Я взял эту цитату из книги Лифаря, в которой так увлекательно-подробно рассказано о последних годах и днях Сергея Павловича, когда ему на смену он, Лифарь, всё более внедрялся в русский балет, а Дягилев постепенно отходил от взлелеянного им детища, предаваясь другой страсти -- библиофильству, собиранию редких русских книг, рукописей и автографов.
Была ли эта страсть главной причиной его охлаждения к своим балетам? Или причиной было увлечение молодым композитором Марковым и какими-то совсем новыми чарами его балетов? Или, охладев к балету, искал он нового применения своей бьющей через край энергии? Трудно сказать. Как бы то ни было, библиофильству он предался не как простой любитель книги, а опять же -- с мыслью о создании очень большого дела. Он разорялся на покупку книг и рукописей, предпринимал в поисках за ними длинные путешествия по городам Европы, мечтал о музее-книгохранилище, которым продолжалась бы "за рубежом" традиция русской культуы. Он мечтал...
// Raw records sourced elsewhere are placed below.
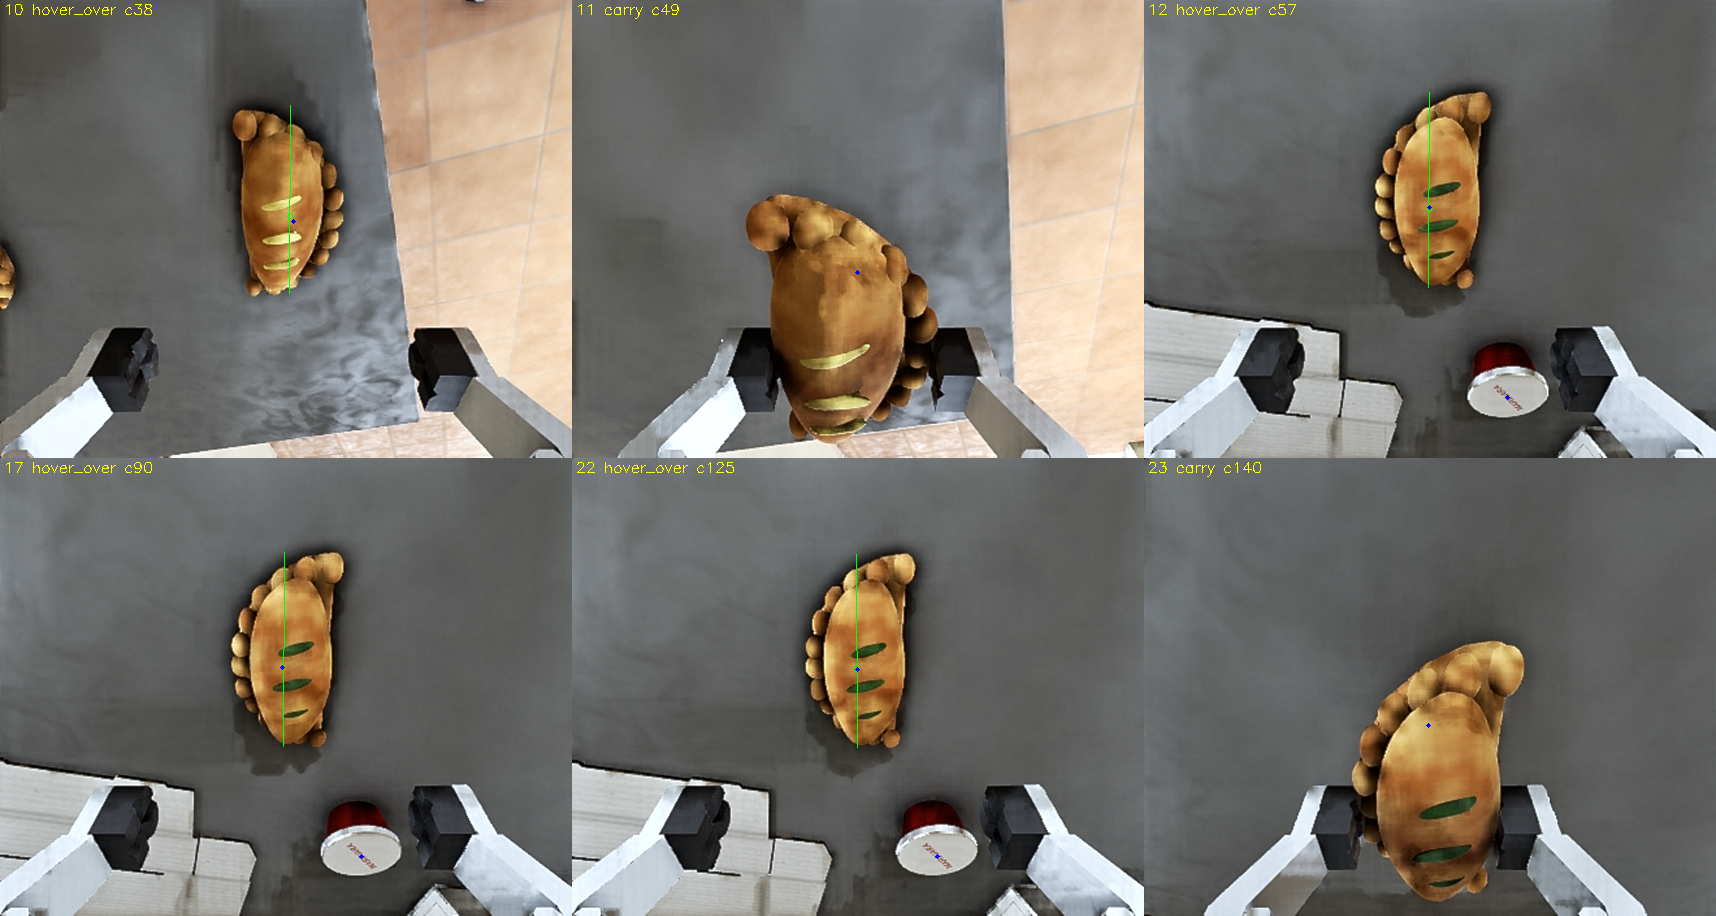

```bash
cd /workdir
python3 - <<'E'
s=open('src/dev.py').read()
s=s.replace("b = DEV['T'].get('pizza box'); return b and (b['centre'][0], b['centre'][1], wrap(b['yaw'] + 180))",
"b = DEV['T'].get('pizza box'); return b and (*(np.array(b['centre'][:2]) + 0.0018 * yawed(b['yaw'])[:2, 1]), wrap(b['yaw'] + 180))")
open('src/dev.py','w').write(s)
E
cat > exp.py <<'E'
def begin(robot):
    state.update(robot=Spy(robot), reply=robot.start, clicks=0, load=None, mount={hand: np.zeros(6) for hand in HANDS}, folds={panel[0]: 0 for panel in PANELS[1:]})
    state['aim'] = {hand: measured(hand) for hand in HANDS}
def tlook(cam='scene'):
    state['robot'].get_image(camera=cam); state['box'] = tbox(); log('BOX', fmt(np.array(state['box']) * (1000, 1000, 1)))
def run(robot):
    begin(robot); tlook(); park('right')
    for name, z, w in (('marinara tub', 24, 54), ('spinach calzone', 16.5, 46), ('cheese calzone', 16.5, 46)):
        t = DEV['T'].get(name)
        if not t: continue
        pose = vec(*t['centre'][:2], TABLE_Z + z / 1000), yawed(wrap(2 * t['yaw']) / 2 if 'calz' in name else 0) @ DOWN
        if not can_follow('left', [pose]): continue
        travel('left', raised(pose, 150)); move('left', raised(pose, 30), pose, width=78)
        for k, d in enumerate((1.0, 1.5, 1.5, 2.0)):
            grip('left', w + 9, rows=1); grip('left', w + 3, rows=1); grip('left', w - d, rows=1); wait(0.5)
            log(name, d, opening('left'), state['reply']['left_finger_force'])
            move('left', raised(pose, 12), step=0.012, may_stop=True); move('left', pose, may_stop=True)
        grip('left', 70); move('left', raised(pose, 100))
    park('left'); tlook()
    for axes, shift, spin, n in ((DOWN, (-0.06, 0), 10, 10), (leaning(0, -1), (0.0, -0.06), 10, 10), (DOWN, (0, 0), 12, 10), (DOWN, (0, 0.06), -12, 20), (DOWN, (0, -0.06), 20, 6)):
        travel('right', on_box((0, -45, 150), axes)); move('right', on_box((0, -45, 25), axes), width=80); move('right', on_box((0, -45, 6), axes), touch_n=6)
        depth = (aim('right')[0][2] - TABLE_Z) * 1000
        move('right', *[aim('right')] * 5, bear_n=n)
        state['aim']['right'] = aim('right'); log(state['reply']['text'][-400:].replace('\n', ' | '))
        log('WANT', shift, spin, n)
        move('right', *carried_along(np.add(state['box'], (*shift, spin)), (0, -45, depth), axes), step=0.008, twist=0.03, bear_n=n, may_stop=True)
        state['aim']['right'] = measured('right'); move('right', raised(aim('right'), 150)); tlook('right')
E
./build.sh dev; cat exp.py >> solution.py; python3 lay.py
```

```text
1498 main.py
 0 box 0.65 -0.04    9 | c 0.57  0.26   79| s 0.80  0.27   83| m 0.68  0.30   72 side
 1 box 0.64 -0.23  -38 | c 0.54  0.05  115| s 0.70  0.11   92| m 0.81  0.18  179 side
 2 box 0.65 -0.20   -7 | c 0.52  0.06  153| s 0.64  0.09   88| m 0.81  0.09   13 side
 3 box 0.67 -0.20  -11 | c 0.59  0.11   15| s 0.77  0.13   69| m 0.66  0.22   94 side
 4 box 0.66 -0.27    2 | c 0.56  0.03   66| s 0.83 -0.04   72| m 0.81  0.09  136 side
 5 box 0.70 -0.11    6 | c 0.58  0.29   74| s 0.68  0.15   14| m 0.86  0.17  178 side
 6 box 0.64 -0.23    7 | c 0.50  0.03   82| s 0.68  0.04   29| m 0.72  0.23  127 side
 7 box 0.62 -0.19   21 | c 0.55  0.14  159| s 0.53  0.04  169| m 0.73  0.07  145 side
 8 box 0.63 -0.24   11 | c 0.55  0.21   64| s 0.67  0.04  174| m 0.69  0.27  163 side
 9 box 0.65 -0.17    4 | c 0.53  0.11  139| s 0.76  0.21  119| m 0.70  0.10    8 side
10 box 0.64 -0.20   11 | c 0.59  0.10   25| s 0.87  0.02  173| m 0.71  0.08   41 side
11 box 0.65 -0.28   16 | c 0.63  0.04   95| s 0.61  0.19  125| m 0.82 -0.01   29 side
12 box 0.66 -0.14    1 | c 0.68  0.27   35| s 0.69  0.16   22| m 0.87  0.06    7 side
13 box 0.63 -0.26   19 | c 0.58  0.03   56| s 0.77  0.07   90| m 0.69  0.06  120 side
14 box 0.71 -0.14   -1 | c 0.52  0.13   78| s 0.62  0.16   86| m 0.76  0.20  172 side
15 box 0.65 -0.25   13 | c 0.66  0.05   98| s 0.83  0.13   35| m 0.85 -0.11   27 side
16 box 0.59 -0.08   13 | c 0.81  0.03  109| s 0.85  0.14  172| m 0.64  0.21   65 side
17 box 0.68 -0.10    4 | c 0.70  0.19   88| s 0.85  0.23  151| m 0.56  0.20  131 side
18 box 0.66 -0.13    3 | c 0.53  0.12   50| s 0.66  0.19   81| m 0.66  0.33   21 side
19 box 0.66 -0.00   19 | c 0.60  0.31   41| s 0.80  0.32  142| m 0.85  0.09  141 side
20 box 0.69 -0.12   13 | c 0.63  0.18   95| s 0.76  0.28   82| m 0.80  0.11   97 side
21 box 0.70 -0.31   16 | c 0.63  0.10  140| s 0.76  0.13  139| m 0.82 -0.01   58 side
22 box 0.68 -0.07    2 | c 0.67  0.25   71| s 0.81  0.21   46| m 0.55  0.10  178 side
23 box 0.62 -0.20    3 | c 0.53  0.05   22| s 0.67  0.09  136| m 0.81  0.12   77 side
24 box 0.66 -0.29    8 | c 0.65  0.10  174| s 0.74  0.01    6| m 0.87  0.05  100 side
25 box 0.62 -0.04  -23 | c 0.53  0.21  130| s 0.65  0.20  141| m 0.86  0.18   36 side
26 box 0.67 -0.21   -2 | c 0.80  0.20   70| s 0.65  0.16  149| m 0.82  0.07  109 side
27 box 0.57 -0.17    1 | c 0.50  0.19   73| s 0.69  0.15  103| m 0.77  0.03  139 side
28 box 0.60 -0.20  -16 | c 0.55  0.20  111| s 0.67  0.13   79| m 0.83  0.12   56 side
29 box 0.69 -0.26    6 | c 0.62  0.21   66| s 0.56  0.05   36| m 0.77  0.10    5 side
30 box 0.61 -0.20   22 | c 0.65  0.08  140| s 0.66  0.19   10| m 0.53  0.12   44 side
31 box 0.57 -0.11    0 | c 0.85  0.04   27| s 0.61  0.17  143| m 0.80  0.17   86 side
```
Но его подстерегала Смерть. Умер он как-то внезапно, в Венеции, осенью 1929 года.
По рассказу Лифаря, Дягилев умирал тяжело и душевно одиноко. Давнишний диабет принял угрожающую форму; ряды друзей поредели. Выкинутый болезнью за борт жизни, еще не веря в смерть, но уже предчувствуя конец, он вдруг ощутил себя беспомощным обломком себя самого и цеплялся с отчаянием за опьянявшую его всеми соблазнами жизнь, шумную и нарядную, где он так упорно кружился, творил, наслаждался, блистал...
..."Мне было неприятно и страшно, -- говорит Лифарь, -- видеть этого человека, которого я считал Ильей Муромцем -- богатырем, могучим мыслями и могучим телом, -- боязливым, как женщина, дрожащим и ожидающим милости -- жизни".
Менее всего был он подготовлен уйти из жизни. Когда час пробил, он растерянно заметался, не мог примириться со смертью, которая убивает жизнь, как не примирялся и прежде.
Дягилев ощущал жизнь, как единственную реальность, никакой иной для него не было. Но именно поэтому -- разве мог он мучительно не задумываться и прежде о всеуничтожающей смерти? Не отсюда ли -- и в лучшую его пору -- те приступы "пустынной" тоски, о которых рассказывает Лифарь:
"Барин, аристократ, с презрением относился он к толпе, к людям, но всегда хотел дарить этим людям Америки, вести их за собой и заставлять их любить то, что он любит. Дягилев умел любить с юношеским увлечением то картину, то симфонию, то пластическое движение, и умел растроганно умиляться и плакать настоящими крупными слезами перед созданием искусства, но в то же время, открывая для себя и для других новые миры, он не верил до конца в них и никогда не испытывал полного удовлетворения, -- не потому ли всегда так грустно, и чем дальше, тем грустнее, улыбались глаза Дягилева?.. Ни одно дело не поглощало его всецело -- в душе его всегда оставалось какое-то пустое место, какая-то душевная пустыня, самое страшное в жизни -- скука. Отсюда и периодические припадки тоски, отсюда и всевозможные увлечения -- страсти -- необходимость заполнить пустыню"...
В заключение -- еще цитата из Лифаря:
"В жизни он был туристом... Почувствовал ли Сергей Павлович, что в его жизни не всё было ладно, что в своих чувствах он не руководился никаким высшим началом, что в них не было вложено никакого усилия над собой, над своим эгоистическим усилием, -- и в нем впервые проснулось раскаяние, которого он не знал в жизни?".
Кому много дано, с того много и спросится. Сергею Павловичу Дягилеву, при всей вулканической воле его и уме, открытом всем соблазнам красоты, недоставало той мудрости сердца, которая защищает от одиночества перед лицом смерти... Но верно и другое: обладай Сергей Павлович этой мудростью, кто знает? -- создал ли бы он то. что создал.